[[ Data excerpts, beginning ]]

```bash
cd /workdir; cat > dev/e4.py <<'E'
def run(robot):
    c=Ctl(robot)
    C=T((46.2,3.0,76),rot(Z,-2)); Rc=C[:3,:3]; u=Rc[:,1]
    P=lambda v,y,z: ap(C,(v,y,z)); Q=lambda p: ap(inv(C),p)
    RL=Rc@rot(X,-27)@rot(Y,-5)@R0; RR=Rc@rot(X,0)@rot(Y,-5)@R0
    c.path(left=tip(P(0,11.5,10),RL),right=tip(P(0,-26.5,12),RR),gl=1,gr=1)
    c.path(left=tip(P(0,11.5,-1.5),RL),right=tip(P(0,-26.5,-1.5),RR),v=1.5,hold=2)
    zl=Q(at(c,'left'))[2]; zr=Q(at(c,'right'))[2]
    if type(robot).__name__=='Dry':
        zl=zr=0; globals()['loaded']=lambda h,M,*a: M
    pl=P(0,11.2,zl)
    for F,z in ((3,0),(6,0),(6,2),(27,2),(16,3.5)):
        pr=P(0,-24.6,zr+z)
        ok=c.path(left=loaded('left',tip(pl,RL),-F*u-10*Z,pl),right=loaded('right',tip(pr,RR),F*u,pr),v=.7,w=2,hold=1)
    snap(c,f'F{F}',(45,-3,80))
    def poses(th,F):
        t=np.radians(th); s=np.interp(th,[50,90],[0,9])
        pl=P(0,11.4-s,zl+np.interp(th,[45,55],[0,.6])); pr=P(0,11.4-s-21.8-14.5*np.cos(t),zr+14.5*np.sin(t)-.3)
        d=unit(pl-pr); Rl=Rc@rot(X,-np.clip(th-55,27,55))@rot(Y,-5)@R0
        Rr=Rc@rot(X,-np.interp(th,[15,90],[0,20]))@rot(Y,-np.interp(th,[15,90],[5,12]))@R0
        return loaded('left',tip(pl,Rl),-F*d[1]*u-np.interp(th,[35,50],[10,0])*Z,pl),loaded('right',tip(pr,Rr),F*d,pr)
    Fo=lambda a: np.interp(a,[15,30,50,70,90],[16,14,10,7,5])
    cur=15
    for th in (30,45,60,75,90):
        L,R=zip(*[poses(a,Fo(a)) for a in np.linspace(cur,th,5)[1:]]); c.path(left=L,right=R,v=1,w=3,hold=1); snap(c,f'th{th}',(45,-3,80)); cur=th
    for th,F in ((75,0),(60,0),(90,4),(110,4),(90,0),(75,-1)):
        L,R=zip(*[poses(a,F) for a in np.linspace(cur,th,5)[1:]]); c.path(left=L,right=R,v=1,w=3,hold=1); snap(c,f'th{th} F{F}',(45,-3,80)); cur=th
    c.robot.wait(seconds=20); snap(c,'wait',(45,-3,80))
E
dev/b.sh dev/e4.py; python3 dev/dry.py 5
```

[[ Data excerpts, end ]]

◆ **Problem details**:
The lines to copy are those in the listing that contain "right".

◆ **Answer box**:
    c.path(left=tip(P(0,11.5,10),RL),right=tip(P(0,-26.5,12),RR),gl=1,gr=1)
    c.path(left=tip(P(0,11.5,-1.5),RL),right=tip(P(0,-26.5,-1.5),RR),v=1.5,hold=2)
    zl=Q(at(c,'left'))[2]; zr=Q(at(c,'right'))[2]
        ok=c.path(left=loaded('left',tip(pl,RL),-F*u-10*Z,pl),right=loaded('right',tip(pr,RR),F*u,pr),v=.7,w=2,hold=1)
        return loaded('left',tip(pl,Rl),-F*d[1]*u-np.interp(th,[35,50],[10,0])*Z,pl),loaded('right',tip(pr,Rr),F*d,pr)
        L,R=zip(*[poses(a,Fo(a)) for a in np.linspace(cur,th,5)[1:]]); c.path(left=L,right=R,v=1,w=3,hold=1); snap(c,f'th{th}',(45,-3,80)); cur=th
        L,R=zip(*[poses(a,F) for a in np.linspace(cur,th,5)[1:]]); c.path(left=L,right=R,v=1,w=3,hold=1); snap(c,f'th{th} F{F}',(45,-3,80)); cur=th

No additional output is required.